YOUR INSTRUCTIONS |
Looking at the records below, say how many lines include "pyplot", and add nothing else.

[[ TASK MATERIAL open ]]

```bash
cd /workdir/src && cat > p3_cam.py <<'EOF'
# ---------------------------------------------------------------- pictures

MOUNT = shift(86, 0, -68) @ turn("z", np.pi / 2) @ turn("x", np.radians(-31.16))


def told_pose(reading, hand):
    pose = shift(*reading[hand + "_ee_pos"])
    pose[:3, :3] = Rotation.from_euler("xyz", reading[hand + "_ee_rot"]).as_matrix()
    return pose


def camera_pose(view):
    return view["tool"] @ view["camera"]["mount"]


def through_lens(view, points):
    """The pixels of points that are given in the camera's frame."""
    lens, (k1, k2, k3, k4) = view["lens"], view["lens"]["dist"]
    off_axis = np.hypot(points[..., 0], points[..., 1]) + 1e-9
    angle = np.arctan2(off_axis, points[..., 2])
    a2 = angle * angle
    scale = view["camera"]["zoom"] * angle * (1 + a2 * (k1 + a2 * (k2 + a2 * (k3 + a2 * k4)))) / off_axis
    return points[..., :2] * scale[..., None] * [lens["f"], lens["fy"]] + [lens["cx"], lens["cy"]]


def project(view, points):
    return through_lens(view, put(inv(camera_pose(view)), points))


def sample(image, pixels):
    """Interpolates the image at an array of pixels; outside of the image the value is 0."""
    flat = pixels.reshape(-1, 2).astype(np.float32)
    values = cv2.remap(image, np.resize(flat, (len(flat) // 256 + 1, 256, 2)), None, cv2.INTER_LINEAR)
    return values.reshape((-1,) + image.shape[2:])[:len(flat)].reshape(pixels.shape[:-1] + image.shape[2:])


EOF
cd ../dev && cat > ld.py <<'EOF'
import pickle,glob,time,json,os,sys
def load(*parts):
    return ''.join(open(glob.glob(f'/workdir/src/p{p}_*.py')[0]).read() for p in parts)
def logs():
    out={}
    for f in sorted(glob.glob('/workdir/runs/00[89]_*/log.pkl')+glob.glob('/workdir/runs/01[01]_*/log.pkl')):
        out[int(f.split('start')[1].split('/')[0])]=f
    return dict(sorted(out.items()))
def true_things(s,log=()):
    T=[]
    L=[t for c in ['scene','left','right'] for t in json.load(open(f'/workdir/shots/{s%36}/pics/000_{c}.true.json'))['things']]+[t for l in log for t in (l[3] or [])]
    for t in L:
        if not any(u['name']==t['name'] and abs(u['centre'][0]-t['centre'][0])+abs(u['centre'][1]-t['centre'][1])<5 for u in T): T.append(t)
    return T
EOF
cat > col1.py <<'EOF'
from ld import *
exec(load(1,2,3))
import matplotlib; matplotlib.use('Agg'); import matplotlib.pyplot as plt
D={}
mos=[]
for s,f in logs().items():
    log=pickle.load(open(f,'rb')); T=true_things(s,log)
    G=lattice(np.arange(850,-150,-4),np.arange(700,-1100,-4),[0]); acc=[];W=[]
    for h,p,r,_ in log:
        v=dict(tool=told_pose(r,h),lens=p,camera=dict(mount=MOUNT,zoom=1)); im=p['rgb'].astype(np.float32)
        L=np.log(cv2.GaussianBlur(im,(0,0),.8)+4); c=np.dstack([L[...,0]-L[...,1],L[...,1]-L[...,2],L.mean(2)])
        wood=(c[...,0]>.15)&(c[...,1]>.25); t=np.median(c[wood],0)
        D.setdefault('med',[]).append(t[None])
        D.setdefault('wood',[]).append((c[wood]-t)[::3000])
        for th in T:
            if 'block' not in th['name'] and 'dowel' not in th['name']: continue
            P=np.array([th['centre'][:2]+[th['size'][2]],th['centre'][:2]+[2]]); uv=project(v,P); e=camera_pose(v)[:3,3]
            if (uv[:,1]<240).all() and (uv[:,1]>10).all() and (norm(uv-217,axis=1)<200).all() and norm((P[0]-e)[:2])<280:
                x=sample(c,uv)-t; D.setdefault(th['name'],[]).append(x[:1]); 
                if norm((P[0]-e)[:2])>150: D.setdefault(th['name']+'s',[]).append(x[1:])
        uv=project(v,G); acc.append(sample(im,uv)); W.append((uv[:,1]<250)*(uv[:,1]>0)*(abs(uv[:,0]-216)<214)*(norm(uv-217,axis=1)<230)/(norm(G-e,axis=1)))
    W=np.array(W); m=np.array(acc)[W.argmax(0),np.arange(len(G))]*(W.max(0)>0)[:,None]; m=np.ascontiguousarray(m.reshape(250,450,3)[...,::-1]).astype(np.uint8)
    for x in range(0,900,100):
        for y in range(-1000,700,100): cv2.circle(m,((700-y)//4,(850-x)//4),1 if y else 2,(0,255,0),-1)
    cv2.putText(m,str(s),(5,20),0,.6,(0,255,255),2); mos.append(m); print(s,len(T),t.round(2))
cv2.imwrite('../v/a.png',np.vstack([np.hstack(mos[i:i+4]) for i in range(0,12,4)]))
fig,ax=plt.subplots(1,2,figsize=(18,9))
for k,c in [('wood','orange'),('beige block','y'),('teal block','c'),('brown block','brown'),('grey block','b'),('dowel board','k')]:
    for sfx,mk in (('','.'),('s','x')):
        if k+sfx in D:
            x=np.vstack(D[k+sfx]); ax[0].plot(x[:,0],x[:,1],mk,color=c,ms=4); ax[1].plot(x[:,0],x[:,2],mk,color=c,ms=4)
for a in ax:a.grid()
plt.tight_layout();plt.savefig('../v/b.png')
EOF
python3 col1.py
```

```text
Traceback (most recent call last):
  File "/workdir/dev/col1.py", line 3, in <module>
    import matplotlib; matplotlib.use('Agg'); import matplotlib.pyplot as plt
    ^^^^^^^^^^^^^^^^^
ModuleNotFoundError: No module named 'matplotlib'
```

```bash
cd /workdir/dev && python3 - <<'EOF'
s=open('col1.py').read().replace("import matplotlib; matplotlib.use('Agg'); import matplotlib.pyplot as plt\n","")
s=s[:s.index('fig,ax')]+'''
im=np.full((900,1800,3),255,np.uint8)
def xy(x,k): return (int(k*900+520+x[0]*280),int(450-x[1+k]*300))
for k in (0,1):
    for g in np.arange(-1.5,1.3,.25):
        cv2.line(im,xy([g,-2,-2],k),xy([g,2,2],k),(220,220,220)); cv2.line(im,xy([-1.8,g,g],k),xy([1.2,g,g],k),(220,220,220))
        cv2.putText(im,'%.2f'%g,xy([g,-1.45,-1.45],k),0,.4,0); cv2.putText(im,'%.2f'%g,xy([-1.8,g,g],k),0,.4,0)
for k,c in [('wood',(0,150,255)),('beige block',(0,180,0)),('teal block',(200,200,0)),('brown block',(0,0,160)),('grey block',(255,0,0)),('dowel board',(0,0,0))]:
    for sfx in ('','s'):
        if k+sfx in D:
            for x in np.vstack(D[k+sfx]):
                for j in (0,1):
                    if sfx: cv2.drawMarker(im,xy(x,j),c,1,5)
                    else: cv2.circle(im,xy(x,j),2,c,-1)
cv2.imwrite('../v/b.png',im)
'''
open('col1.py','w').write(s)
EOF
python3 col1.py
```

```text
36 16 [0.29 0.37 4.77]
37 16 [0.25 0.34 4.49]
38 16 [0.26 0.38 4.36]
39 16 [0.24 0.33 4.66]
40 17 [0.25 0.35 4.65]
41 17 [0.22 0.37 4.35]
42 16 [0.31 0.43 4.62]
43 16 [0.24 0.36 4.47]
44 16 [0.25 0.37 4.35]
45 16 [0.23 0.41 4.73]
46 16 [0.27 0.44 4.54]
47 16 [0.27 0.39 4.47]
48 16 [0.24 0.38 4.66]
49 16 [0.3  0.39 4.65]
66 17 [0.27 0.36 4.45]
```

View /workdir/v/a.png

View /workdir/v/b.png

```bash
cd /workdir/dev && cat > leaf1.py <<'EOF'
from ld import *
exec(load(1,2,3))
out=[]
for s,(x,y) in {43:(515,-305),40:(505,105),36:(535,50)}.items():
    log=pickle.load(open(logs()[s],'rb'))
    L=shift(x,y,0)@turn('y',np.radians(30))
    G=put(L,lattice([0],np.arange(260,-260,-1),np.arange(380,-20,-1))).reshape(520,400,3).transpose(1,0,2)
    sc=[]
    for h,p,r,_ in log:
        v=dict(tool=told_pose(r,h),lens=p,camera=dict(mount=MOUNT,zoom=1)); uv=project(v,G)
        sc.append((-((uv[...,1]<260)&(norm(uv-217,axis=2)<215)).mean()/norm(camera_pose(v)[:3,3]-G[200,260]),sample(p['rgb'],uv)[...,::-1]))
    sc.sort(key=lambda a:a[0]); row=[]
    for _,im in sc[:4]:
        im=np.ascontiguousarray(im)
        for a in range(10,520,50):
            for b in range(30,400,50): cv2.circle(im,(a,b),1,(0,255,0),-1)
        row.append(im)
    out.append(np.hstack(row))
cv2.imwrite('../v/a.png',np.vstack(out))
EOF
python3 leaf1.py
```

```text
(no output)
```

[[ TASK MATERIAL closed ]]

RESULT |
3